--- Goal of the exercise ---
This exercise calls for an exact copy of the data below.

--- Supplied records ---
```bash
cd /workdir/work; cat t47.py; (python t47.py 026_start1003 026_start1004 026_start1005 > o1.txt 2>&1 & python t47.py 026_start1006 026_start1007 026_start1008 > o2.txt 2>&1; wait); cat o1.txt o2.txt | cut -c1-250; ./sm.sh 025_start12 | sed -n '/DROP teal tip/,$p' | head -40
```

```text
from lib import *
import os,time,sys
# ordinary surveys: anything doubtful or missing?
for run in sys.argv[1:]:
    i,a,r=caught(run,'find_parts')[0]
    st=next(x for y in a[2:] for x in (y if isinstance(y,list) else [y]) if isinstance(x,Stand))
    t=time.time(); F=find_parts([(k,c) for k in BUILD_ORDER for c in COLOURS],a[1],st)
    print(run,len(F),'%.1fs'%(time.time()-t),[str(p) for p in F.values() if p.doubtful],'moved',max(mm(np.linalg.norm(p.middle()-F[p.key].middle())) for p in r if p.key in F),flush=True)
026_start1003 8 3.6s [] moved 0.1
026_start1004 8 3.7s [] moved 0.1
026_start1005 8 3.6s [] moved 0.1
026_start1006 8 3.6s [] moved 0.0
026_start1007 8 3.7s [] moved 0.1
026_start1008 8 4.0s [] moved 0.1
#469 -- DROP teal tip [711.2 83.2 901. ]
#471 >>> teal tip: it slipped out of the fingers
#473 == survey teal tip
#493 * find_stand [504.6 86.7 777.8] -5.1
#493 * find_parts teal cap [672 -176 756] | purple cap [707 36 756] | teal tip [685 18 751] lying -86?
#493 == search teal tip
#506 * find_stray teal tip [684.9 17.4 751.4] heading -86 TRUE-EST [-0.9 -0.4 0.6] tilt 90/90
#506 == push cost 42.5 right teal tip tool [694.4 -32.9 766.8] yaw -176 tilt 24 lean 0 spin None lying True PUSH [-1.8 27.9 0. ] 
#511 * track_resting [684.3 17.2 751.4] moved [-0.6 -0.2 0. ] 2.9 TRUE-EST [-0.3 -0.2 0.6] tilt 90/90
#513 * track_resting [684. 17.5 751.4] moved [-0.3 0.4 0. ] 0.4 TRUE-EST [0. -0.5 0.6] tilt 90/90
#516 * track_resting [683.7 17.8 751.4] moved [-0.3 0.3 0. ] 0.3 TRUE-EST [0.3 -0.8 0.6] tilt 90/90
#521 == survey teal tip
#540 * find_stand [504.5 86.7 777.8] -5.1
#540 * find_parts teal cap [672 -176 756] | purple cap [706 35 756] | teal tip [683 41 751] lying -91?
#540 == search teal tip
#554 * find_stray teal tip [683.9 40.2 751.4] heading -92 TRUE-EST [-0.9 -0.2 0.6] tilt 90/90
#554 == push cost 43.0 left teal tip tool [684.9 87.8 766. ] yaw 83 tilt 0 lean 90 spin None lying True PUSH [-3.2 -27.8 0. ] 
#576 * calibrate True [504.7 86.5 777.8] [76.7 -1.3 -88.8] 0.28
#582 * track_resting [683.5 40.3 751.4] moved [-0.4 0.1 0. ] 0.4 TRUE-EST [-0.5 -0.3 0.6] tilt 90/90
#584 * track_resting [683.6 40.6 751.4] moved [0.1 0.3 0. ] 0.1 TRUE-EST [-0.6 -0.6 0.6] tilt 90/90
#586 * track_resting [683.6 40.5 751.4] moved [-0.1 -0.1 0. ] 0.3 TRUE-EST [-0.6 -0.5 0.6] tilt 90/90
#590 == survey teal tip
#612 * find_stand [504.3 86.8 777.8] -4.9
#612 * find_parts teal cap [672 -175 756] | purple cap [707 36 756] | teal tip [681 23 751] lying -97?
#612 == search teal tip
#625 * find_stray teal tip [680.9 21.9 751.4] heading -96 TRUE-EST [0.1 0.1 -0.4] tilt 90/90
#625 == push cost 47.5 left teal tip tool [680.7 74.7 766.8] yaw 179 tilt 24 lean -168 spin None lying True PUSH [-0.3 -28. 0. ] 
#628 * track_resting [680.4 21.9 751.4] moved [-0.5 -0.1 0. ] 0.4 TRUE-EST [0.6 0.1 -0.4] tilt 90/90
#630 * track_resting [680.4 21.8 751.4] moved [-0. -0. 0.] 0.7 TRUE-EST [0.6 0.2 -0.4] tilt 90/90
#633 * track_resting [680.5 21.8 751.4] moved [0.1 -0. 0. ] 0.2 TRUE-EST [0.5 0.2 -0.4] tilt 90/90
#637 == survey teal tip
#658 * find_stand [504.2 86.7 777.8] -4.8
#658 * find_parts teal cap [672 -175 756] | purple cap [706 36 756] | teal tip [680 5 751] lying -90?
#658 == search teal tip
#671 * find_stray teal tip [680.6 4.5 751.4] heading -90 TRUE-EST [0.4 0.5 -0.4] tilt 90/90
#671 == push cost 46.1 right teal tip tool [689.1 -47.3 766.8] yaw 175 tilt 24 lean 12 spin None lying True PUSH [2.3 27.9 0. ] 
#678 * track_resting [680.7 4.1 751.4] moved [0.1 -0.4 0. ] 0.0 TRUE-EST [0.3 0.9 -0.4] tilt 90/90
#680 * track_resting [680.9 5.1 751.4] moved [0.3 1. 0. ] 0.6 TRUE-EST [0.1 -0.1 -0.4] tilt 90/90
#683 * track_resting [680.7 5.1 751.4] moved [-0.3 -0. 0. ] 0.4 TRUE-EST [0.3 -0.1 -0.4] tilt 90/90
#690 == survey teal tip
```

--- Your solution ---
```bash
cd /workdir/work; cat t47.py; (python t47.py 026_start1003 026_start1004 026_start1005 > o1.txt 2>&1 & python t47.py 026_start1006 026_start1007 026_start1008 > o2.txt 2>&1; wait); cat o1.txt o2.txt | cut -c1-250; ./sm.sh 025_start12 | sed -n '/DROP teal tip/,$p' | head -40
```

```text
from lib import *
import os,time,sys
# ordinary surveys: anything doubtful or missing?
for run in sys.argv[1:]:
    i,a,r=caught(run,'find_parts')[0]
    st=next(x for y in a[2:] for x in (y if isinstance(y,list) else [y]) if isinstance(x,Stand))
    t=time.time(); F=find_parts([(k,c) for k in BUILD_ORDER for c in COLOURS],a[1],st)
    print(run,len(F),'%.1fs'%(time.time()-t),[str(p) for p in F.values() if p.doubtful],'moved',max(mm(np.linalg.norm(p.middle()-F[p.key].middle())) for p in r if p.key in F),flush=True)
026_start1003 8 3.6s [] moved 0.1
026_start1004 8 3.7s [] moved 0.1
026_start1005 8 3.6s [] moved 0.1
026_start1006 8 3.6s [] moved 0.0
026_start1007 8 3.7s [] moved 0.1
026_start1008 8 4.0s [] moved 0.1
#469 -- DROP teal tip [711.2 83.2 901. ]
#471 >>> teal tip: it slipped out of the fingers
#473 == survey teal tip
#493 * find_stand [504.6 86.7 777.8] -5.1
#493 * find_parts teal cap [672 -176 756] | purple cap [707 36 756] | teal tip [685 18 751] lying -86?
#493 == search teal tip
#506 * find_stray teal tip [684.9 17.4 751.4] heading -86 TRUE-EST [-0.9 -0.4 0.6] tilt 90/90
#506 == push cost 42.5 right teal tip tool [694.4 -32.9 766.8] yaw -176 tilt 24 lean 0 spin None lying True PUSH [-1.8 27.9 0. ] 
#511 * track_resting [684.3 17.2 751.4] moved [-0.6 -0.2 0. ] 2.9 TRUE-EST [-0.3 -0.2 0.6] tilt 90/90
#513 * track_resting [684. 17.5 751.4] moved [-0.3 0.4 0. ] 0.4 TRUE-EST [0. -0.5 0.6] tilt 90/90
#516 * track_resting [683.7 17.8 751.4] moved [-0.3 0.3 0. ] 0.3 TRUE-EST [0.3 -0.8 0.6] tilt 90/90
#521 == survey teal tip
#540 * find_stand [504.5 86.7 777.8] -5.1
#540 * find_parts teal cap [672 -176 756] | purple cap [706 35 756] | teal tip [683 41 751] lying -91?
#540 == search teal tip
#554 * find_stray teal tip [683.9 40.2 751.4] heading -92 TRUE-EST [-0.9 -0.2 0.6] tilt 90/90
#554 == push cost 43.0 left teal tip tool [684.9 87.8 766. ] yaw 83 tilt 0 lean 90 spin None lying True PUSH [-3.2 -27.8 0. ] 
#576 * calibrate True [504.7 86.5 777.8] [76.7 -1.3 -88.8] 0.28
#582 * track_resting [683.5 40.3 751.4] moved [-0.4 0.1 0. ] 0.4 TRUE-EST [-0.5 -0.3 0.6] tilt 90/90
#584 * track_resting [683.6 40.6 751.4] moved [0.1 0.3 0. ] 0.1 TRUE-EST [-0.6 -0.6 0.6] tilt 90/90
#586 * track_resting [683.6 40.5 751.4] moved [-0.1 -0.1 0. ] 0.3 TRUE-EST [-0.6 -0.5 0.6] tilt 90/90
#590 == survey teal tip
#612 * find_stand [504.3 86.8 777.8] -4.9
#612 * find_parts teal cap [672 -175 756] | purple cap [707 36 756] | teal tip [681 23 751] lying -97?
#612 == search teal tip
#625 * find_stray teal tip [680.9 21.9 751.4] heading -96 TRUE-EST [0.1 0.1 -0.4] tilt 90/90
#625 == push cost 47.5 left teal tip tool [680.7 74.7 766.8] yaw 179 tilt 24 lean -168 spin None lying True PUSH [-0.3 -28. 0. ] 
#628 * track_resting [680.4 21.9 751.4] moved [-0.5 -0.1 0. ] 0.4 TRUE-EST [0.6 0.1 -0.4] tilt 90/90
#630 * track_resting [680.4 21.8 751.4] moved [-0. -0. 0.] 0.7 TRUE-EST [0.6 0.2 -0.4] tilt 90/90
#633 * track_resting [680.5 21.8 751.4] moved [0.1 -0. 0. ] 0.2 TRUE-EST [0.5 0.2 -0.4] tilt 90/90
#637 == survey teal tip
#658 * find_stand [504.2 86.7 777.8] -4.8
#658 * find_parts teal cap [672 -175 756] | purple cap [706 36 756] | teal tip [680 5 751] lying -90?
#658 == search teal tip
#671 * find_stray teal tip [680.6 4.5 751.4] heading -90 TRUE-EST [0.4 0.5 -0.4] tilt 90/90
#671 == push cost 46.1 right teal tip tool [689.1 -47.3 766.8] yaw 175 tilt 24 lean 12 spin None lying True PUSH [2.3 27.9 0. ] 
#678 * track_resting [680.7 4.1 751.4] moved [0.1 -0.4 0. ] 0.0 TRUE-EST [0.3 0.9 -0.4] tilt 90/90
#680 * track_resting [680.9 5.1 751.4] moved [0.3 1. 0. ] 0.6 TRUE-EST [0.1 -0.1 -0.4] tilt 90/90
#683 * track_resting [680.7 5.1 751.4] moved [-0.3 -0. 0. ] 0.4 TRUE-EST [0.3 -0.1 -0.4] tilt 90/90
#690 == survey teal tip
```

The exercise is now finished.